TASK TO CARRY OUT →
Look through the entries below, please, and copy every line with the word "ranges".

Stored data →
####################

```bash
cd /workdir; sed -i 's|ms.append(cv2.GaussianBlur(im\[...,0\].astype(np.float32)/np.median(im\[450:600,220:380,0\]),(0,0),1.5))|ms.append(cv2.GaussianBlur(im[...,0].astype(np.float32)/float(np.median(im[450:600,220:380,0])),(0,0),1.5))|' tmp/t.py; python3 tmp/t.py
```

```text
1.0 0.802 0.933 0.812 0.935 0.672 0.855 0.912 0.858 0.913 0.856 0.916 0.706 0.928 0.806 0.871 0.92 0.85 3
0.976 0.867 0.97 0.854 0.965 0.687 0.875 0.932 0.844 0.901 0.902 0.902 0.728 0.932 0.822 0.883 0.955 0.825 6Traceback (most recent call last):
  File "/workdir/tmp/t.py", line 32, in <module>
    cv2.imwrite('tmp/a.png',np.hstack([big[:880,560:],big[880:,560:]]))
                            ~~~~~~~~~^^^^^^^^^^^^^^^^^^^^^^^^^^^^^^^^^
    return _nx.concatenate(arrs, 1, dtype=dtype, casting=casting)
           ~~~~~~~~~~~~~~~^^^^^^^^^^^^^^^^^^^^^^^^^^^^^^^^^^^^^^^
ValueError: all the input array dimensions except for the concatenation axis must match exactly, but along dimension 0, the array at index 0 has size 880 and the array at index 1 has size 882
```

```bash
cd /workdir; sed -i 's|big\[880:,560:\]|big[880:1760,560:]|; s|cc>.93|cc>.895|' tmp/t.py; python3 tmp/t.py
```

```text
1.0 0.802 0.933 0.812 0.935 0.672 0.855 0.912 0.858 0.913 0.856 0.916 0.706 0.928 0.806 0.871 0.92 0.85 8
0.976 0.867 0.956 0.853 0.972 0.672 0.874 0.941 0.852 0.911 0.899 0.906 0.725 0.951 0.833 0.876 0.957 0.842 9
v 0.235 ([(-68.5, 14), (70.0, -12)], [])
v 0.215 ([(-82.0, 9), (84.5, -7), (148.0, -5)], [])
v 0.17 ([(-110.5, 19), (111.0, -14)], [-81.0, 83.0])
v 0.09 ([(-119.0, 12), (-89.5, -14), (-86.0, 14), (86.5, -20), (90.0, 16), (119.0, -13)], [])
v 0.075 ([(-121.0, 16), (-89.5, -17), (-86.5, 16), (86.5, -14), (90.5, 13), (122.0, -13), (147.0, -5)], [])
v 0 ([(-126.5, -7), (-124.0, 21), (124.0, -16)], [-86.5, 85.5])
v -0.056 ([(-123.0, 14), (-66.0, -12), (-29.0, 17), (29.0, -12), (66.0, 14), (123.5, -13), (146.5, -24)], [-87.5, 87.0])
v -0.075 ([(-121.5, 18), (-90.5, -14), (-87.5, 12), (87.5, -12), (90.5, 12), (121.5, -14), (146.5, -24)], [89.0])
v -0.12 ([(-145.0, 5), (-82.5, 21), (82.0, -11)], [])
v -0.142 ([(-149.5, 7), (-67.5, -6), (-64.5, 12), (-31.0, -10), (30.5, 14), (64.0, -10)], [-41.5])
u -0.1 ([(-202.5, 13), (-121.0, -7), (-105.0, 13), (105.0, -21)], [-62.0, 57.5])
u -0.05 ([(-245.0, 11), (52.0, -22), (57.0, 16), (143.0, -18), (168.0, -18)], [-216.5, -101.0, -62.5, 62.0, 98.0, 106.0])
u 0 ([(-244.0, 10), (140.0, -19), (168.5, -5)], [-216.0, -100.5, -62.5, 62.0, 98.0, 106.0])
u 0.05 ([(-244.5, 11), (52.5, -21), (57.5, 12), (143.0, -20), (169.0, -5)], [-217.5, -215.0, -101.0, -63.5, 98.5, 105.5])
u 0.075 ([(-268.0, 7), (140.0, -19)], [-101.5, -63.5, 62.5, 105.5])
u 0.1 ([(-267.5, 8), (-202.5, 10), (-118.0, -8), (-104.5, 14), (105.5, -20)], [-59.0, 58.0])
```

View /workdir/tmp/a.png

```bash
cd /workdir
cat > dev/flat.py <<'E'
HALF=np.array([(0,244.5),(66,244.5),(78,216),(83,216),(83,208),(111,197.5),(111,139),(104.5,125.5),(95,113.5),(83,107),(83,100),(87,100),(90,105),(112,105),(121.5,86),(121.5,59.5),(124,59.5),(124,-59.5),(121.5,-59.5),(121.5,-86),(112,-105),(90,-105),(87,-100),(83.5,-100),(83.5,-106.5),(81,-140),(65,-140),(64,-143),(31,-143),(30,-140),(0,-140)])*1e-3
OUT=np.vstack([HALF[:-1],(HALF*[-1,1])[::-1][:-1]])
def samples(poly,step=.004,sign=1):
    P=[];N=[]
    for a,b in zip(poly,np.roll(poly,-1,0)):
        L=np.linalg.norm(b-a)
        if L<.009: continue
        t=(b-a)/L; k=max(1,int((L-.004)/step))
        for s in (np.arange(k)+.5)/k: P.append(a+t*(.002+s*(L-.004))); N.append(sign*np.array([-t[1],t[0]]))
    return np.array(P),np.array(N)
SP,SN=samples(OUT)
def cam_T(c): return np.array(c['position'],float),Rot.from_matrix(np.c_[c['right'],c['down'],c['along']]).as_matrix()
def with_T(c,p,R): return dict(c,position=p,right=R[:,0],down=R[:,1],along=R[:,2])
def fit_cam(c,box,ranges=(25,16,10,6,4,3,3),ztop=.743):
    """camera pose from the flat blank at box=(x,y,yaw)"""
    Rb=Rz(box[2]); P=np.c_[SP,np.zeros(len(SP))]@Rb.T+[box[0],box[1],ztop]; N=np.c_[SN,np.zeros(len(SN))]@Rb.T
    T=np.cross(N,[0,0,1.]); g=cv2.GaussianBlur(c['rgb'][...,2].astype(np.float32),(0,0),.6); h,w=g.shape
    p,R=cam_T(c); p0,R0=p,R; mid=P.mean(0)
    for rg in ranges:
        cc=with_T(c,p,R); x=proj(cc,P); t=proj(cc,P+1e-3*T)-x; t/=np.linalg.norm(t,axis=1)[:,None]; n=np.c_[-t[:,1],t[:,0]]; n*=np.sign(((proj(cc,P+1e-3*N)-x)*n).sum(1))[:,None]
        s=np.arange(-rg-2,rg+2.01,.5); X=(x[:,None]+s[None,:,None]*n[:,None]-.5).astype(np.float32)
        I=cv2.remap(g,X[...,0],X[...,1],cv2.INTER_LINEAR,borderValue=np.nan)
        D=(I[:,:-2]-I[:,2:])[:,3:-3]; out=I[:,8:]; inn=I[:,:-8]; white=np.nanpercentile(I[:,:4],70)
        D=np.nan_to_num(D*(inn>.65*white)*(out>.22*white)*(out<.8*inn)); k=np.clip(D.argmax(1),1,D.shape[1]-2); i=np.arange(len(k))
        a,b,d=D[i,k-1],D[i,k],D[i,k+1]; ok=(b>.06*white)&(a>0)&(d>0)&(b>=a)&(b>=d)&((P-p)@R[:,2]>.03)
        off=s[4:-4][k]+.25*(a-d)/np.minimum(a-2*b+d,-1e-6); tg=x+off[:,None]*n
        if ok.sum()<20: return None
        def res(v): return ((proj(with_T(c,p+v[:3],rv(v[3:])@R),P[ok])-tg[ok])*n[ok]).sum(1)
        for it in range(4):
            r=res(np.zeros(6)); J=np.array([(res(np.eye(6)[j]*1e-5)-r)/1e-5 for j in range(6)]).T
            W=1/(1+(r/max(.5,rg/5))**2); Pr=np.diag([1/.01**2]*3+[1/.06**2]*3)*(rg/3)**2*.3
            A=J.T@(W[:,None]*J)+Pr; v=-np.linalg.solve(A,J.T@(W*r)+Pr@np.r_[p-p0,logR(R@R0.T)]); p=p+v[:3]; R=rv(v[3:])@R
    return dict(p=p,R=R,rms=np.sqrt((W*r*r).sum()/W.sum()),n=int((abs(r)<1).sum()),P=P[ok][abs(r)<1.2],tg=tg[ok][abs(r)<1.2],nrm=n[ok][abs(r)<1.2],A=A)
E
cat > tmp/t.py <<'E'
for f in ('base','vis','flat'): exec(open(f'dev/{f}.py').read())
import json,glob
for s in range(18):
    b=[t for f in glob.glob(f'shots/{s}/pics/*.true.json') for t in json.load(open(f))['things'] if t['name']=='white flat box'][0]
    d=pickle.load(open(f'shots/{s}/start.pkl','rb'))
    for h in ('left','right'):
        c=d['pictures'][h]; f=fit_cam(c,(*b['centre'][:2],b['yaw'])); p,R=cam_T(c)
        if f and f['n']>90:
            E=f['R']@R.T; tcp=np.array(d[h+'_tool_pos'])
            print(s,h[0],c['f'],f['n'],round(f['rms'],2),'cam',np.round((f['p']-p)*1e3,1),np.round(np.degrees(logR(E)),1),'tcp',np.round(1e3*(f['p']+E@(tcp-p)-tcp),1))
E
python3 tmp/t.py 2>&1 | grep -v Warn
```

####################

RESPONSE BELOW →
def fit_cam(c,box,ranges=(25,16,10,6,4,3,3),ztop=.743):
    for rg in ranges:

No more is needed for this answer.